Angela si agitava nervosamente sulla sedia. — Anche restando alle società di cacciatori, i ritrovamenti archeologici dimostrano che i nostri antenati erano molto più abili dei neanderthal.
Durante il dibattito su agricoltura e feudalesimo, Ponter era apparso spaesato. Ma non gli sfuggì l’ultima osservazione di Angela. — In che senso?
— Be’ — disse lei — non abbiamo riscontrato segni di una particolare efficacia nelle tecniche di caccia dei vostri antenati.
Ponter si accigliò. — A che ti riferisci?
— I neanderthal abbattevano solo un animale per volta. — Angela non aveva ancora terminato la frase, che già si era resa conto di aver commesso un errore.
Ponter sollevò un sopracciglio. — I vostri antenati, come cacciavano?
Angela si morse la lingua. — Be’… hmm… la tecnica era… be’, di spingere interi branchi giù dai dirupi, ammazzandone centinaia per volta.
Ponter spalancò gli occhi dorati. — Ma… ma questa è pura depravazione!

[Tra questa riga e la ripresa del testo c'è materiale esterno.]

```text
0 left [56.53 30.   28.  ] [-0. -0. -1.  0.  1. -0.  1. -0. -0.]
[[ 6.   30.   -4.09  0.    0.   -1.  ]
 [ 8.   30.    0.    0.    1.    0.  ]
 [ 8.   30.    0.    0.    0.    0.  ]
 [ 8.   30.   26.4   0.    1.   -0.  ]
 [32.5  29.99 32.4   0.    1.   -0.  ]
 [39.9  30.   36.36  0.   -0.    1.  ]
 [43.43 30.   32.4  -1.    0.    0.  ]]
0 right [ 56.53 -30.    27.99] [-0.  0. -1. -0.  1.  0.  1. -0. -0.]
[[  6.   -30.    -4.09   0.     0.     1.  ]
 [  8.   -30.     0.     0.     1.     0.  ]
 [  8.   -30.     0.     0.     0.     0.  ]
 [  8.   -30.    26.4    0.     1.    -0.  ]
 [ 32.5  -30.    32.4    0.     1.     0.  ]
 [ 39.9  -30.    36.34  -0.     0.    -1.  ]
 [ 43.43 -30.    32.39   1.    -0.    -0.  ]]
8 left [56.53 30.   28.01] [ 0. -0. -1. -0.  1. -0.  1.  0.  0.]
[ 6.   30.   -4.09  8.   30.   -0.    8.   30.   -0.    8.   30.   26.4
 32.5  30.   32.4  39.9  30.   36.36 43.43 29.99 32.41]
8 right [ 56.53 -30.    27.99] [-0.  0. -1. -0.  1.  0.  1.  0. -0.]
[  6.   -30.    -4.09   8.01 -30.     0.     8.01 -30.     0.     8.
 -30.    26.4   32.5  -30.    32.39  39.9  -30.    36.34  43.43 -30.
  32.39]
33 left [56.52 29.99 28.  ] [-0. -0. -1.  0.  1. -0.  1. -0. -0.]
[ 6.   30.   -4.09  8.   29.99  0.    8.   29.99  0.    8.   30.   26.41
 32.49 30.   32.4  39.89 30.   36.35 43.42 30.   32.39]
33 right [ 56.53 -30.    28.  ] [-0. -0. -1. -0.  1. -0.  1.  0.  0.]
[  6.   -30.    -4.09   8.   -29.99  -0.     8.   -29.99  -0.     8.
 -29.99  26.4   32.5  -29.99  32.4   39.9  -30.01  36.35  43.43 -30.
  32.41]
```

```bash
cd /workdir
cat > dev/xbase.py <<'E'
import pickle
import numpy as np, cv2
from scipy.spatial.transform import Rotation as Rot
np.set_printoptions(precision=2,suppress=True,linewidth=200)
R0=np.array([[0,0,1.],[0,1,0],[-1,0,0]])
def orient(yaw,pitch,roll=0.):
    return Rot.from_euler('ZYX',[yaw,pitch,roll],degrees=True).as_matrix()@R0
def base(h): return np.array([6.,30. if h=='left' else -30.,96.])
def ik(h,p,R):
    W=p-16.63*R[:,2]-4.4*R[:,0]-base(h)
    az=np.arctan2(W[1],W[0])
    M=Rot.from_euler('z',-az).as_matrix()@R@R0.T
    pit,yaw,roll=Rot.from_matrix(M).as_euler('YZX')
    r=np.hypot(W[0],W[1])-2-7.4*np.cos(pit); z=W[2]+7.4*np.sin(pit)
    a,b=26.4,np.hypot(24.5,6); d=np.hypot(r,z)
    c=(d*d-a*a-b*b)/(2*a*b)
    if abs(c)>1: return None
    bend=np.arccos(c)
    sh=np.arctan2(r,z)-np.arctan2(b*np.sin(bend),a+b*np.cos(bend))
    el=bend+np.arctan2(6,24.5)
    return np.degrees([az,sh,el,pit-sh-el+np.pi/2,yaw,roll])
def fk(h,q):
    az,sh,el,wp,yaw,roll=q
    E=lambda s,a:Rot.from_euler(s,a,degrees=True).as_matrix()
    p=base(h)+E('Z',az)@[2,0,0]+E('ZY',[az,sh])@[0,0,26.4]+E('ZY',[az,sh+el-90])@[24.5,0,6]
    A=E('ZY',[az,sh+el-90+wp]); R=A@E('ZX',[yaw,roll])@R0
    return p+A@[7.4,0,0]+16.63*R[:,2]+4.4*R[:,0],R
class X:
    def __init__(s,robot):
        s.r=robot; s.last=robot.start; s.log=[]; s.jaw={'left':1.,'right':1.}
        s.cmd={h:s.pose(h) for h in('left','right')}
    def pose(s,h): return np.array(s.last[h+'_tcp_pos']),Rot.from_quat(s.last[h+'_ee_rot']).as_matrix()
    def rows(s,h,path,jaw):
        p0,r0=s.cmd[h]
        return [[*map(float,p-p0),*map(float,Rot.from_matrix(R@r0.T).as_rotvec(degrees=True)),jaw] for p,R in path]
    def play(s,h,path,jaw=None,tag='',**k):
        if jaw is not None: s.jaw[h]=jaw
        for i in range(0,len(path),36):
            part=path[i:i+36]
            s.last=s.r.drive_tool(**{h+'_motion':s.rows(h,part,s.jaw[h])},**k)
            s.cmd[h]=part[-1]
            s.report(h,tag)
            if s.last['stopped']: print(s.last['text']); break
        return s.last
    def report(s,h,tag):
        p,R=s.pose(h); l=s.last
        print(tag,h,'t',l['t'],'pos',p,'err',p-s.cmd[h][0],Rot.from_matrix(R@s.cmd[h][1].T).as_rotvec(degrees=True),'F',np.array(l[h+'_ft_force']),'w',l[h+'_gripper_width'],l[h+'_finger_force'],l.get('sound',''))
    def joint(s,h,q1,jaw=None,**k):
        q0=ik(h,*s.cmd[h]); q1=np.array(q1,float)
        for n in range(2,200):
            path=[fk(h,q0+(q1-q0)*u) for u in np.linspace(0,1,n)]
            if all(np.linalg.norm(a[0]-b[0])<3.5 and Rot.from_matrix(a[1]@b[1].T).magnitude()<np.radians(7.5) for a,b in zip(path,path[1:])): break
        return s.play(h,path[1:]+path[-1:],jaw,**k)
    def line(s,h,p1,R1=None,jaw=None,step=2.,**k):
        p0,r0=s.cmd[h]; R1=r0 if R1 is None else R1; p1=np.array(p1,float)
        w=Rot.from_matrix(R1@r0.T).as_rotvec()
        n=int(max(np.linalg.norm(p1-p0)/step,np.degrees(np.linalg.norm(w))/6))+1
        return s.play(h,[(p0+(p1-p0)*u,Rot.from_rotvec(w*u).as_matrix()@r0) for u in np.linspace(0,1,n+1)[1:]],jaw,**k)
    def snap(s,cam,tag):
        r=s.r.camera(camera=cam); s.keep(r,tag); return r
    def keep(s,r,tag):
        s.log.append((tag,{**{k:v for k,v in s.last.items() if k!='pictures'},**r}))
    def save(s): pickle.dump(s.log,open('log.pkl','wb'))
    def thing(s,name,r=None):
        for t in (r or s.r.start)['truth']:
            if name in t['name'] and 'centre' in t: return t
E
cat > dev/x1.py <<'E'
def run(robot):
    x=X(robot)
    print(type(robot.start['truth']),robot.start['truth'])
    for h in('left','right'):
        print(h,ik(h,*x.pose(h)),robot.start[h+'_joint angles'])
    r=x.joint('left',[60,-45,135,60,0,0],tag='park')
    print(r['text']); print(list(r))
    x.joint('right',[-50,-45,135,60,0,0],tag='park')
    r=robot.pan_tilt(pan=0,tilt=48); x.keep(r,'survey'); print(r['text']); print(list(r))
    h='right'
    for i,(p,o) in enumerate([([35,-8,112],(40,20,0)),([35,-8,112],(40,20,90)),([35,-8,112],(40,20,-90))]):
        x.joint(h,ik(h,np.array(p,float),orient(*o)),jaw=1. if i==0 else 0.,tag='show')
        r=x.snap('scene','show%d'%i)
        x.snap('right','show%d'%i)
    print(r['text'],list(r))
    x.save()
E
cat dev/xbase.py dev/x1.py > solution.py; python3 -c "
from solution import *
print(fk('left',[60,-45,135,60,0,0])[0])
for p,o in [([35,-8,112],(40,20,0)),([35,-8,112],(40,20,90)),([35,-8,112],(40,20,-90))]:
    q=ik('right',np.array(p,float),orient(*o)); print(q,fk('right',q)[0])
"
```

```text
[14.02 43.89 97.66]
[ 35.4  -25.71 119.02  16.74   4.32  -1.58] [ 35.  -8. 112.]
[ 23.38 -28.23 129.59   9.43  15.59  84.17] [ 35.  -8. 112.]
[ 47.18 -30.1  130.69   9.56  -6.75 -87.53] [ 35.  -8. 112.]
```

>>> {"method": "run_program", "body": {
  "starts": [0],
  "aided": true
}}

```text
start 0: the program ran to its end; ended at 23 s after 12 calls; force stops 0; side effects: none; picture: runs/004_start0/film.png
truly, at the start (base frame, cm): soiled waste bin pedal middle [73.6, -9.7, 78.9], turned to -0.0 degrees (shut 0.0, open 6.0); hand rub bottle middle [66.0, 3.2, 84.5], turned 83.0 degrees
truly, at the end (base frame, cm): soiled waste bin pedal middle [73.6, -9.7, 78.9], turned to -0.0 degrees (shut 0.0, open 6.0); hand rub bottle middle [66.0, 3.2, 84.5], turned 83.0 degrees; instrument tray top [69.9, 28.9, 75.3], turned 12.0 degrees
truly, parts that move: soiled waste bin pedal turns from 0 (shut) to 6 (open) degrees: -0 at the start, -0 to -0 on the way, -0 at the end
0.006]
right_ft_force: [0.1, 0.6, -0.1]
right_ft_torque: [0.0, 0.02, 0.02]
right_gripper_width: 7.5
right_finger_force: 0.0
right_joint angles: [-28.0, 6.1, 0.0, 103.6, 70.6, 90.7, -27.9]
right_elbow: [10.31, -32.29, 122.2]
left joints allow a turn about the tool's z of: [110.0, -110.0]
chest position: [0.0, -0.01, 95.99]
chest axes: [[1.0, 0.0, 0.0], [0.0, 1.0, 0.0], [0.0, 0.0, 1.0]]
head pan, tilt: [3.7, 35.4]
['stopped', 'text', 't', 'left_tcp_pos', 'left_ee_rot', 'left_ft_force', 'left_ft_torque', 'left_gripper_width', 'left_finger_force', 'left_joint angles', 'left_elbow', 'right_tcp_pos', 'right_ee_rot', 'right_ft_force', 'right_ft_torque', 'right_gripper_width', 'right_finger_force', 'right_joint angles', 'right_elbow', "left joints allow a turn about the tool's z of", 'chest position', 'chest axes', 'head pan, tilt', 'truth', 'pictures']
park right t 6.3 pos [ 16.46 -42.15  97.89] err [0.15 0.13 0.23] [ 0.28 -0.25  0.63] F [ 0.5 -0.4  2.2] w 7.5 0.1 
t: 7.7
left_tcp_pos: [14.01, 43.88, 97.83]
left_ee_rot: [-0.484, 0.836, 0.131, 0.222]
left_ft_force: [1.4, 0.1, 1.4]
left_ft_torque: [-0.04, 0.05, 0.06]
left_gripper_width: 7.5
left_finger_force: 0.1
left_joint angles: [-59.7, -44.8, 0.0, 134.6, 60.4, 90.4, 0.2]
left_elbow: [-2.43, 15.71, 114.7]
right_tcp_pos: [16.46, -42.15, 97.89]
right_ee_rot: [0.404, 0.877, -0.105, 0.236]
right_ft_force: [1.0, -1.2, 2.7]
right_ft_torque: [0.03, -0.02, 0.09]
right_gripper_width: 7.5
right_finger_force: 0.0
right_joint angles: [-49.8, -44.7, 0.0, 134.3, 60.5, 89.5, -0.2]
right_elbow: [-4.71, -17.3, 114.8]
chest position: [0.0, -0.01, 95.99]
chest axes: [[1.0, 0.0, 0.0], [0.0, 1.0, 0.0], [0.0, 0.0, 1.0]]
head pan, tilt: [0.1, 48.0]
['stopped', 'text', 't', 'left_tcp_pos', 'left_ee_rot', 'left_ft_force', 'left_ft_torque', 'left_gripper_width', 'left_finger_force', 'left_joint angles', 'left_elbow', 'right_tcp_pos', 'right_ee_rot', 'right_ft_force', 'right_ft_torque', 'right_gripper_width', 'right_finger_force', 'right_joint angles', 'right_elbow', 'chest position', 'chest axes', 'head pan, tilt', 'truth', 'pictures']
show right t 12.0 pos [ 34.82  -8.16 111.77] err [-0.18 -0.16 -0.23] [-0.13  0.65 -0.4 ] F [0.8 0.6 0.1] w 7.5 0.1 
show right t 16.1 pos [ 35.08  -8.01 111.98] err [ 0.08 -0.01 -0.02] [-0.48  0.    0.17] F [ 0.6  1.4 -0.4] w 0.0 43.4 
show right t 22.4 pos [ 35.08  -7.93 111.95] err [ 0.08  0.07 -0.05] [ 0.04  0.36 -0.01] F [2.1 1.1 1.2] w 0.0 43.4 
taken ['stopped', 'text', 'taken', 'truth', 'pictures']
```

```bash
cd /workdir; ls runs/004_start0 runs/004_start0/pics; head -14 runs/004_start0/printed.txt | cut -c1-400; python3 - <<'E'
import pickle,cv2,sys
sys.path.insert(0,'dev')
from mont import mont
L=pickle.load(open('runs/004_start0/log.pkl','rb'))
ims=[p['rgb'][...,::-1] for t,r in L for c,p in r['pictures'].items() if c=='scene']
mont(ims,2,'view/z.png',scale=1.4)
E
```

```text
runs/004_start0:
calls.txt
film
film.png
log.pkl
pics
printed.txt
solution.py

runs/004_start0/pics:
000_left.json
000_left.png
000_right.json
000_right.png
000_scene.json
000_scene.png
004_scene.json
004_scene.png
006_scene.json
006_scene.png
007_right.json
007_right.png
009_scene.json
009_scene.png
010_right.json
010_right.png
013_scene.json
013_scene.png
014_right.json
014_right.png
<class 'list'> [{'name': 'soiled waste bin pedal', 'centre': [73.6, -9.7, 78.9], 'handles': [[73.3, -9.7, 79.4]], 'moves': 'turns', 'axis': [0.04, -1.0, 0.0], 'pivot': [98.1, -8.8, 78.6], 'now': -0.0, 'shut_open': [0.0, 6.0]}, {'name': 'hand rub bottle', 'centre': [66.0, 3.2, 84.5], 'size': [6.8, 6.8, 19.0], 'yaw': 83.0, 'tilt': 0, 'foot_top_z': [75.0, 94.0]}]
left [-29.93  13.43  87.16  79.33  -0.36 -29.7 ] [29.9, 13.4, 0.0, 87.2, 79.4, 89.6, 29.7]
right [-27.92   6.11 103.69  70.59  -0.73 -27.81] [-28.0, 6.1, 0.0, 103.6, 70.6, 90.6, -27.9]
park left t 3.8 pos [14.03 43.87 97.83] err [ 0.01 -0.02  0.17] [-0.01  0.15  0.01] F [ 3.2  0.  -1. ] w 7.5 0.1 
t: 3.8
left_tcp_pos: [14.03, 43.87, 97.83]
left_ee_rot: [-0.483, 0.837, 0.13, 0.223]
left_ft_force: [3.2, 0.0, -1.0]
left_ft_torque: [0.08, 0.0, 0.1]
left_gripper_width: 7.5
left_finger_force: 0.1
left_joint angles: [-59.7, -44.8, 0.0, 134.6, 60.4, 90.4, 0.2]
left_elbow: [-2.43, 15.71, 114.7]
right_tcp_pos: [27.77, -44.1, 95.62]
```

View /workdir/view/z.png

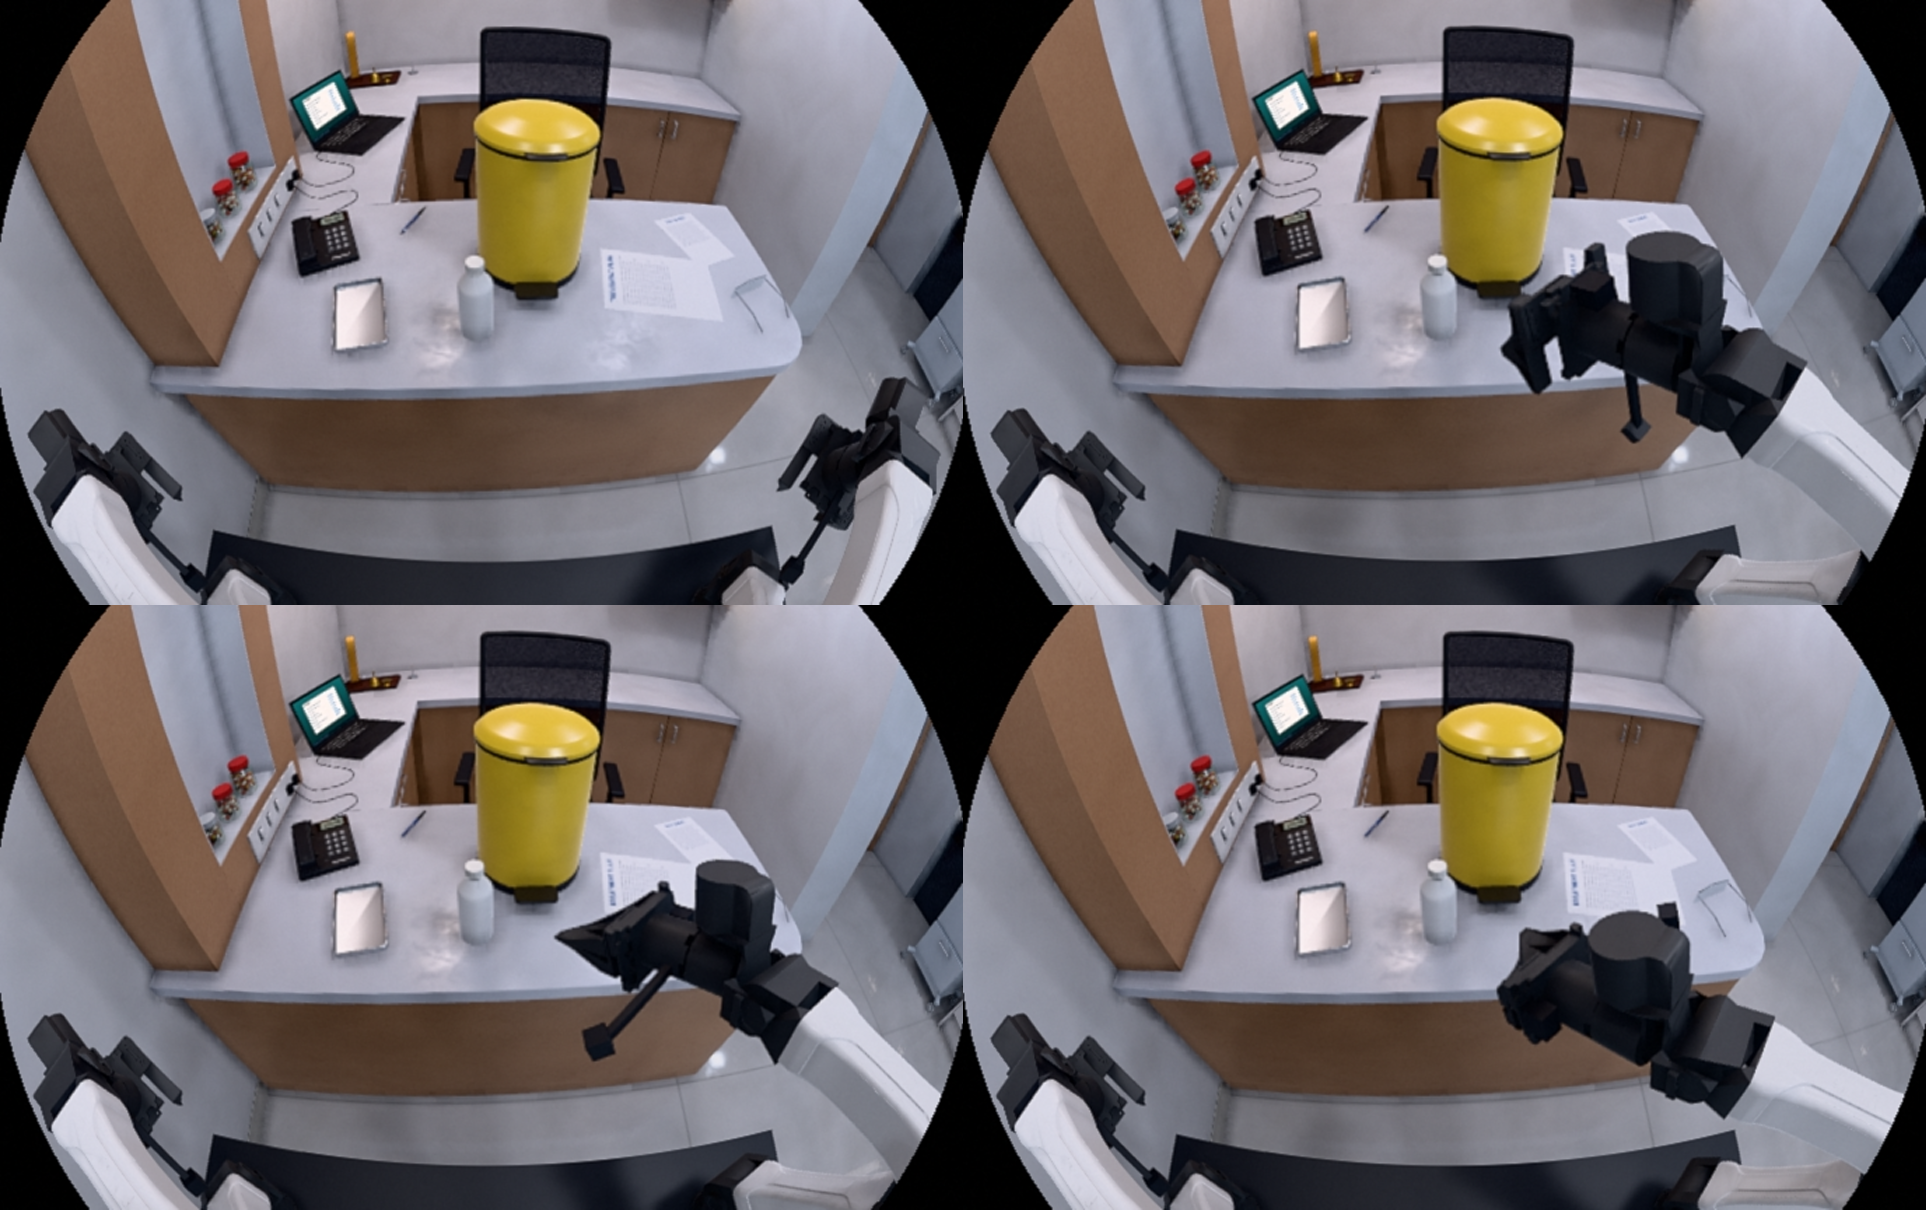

Per quanto fossero numerose le tribù, non avrebbero mai consumato tutta quella carne. E inoltre, uccidere a quel modo mi sembra un segno di vigliaccheria.
— N… non intendevo metterla a quel modo — disse Angela, arrossendo. — Voglio dire, noi riteniamo che sia una temerarietà infantile esporsi a rischi inutili, per cui…
— Vi lanciate giù da aeroplani — disse Ponter. — Vi arrampicate su pareti di roccia in verticale. Avete trasformato pugni e calci in attività sportive. L’ho visto in TV.
— Non tutti facciamo di queste cose — negò Angela in tono calmo.
— E va bene — proseguì Ponter. — Ma, a parte gli sport pericolosi, ho visto altri comportamenti che sono diffusi. — Indicò il bancone del bar. — Fumare tabacco, bere alcol: entrambe cose che, per quanto ne so, sono dannose. Ed entrambe, tra l’altro — annuì rivolto a Henry — derivano dall’agricoltura. Mi pare che possano essere classificate come rischi inutili. Come fate a uccidere gli animali in quel modo vigliacco, per poi esporvi a rischi come… ah, un attimo! Ho capito.
— Capito cosa? — chiese Mary.
— Già… — le fece eco Henry.
— Datemi solo un momento — disse Ponter, inseguendo un pensiero vagante. Qualche secondo dopo, annuì. — Voi gliksin bevete alcol, fumate e vi cimentate in sport pericolosi per dimostrare le vostre capacità residuali. Alle persone che vi circondano, è come se diceste: “Nei momenti in cui sono sotto sforzo, posso anche abbassare la guardia, ma ho energie di riserva. Messaggio ai possibili partner: in questo momento non sto agendo al massimo delle mie potenzialità. Per cui, quando la situazione sarà tesa, mi resteranno parecchie forze da spendere”.
— Sul serio? È una prospettiva affascinante — disse Mary.
— Lo so, perché anche il mio popolo fa lo stesso. Però, in modo diverso. Quando andiamo a caccia…
Mary colse al volo: — Quando andate a caccia, non scegliete la via più facile. Non fate precipitare i branchi dai dirupi, né li colpite con le lance da una distanza di sicurezza, come invece facevano i miei antenati su questa versione della Terra. No. Anche su questo pianeta, i tuoi antenati si cimentavano in scontri corpo a corpo con le prede, abbattendole una per una, e piantando loro addosso le lance da vicino. Immagino che questo veicoli lo stesso messaggio che fumare e bere: “Ehi, dolcezza, so procurarti la cena a mani nude. Perciò, anche se la faccenda si facesse difficile, e fossi costretto a cacciare in modo più prudente, sta’ sicura che il lardo non mancherà mai sulla tavola”.
— Esatto — approvò Ponter.
Mary annuì. — I conti tornano. — Indicò un tipo smilzo seduto sul lato opposto del locale. — Quell’uomo, Erik Trinkaus, ha scoperto che i fossili di molti neanderthal presentano le stesse contusioni degli attuali partecipanti ai rodei, come se fossero stati disarcionati dagli animali durante una lotta ravvicinata.
— Sì, assolutamente — disse Ponter. — Qualche volta anch’io sono caduto da un mammut, quando…
— Da… cosa?! — esclamò Henry.
— Da un mammut, quando…
— Un mammut! — ripeté Angela incredula.
Mary sorrise. — Ho come l’impressione che la conversazione durerà ancora un po’. Offro io il prossimo giro.